A tropical low in the Indian Ocean was on a southwesterly trajectory and forecast to reach Category 3 strength - meaning wind gusts up to 224 kilometers per hour - as it approaches Port Hedland early on Monday, according to the bureau.
A spokeswoman for Port Hedland, which handles about a fifth of the global seaborne market, said the course of the storm was being monitored at this stage. Emergency authorities were warning residents living in the sparsely-populated forecast path of the cyclone to remain alert.
Last February, Cyclone Rusty, packing winds up to 200 km per hour, closed Cape Lambert and Dampier ports - used by Rio Tinto , as well as Port Hedland - used by BHP Billiton and Fortescue Metals.
The three ports handle more than 500 million tonnes of iron ore annually, accounting for almost all of Australia’s exports.
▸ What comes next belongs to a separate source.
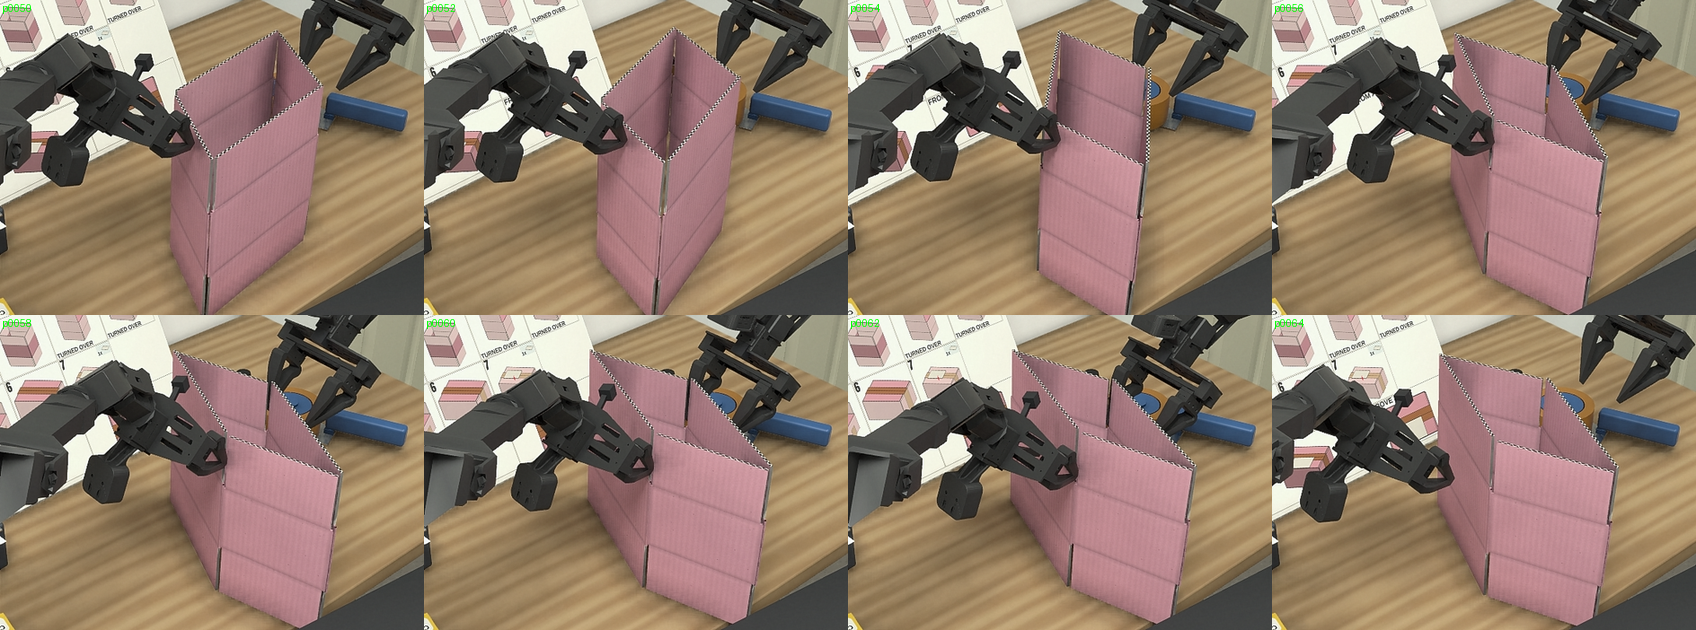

“Operations are continuing and we are closely monitoring the situation,” a Rio Tinto spokesman said.
Iron ore exports from Port Hedland were 28.1 million tonnes in November, just off October’s all-time peak of 29.0 million and 29 percent higher than in November last year.
The majority of the ore is shipped under contract to steel mills in China.
Australia can expect an average cyclone season running from Nov.1 to April 30, with up to 11 storms, according to forecasters.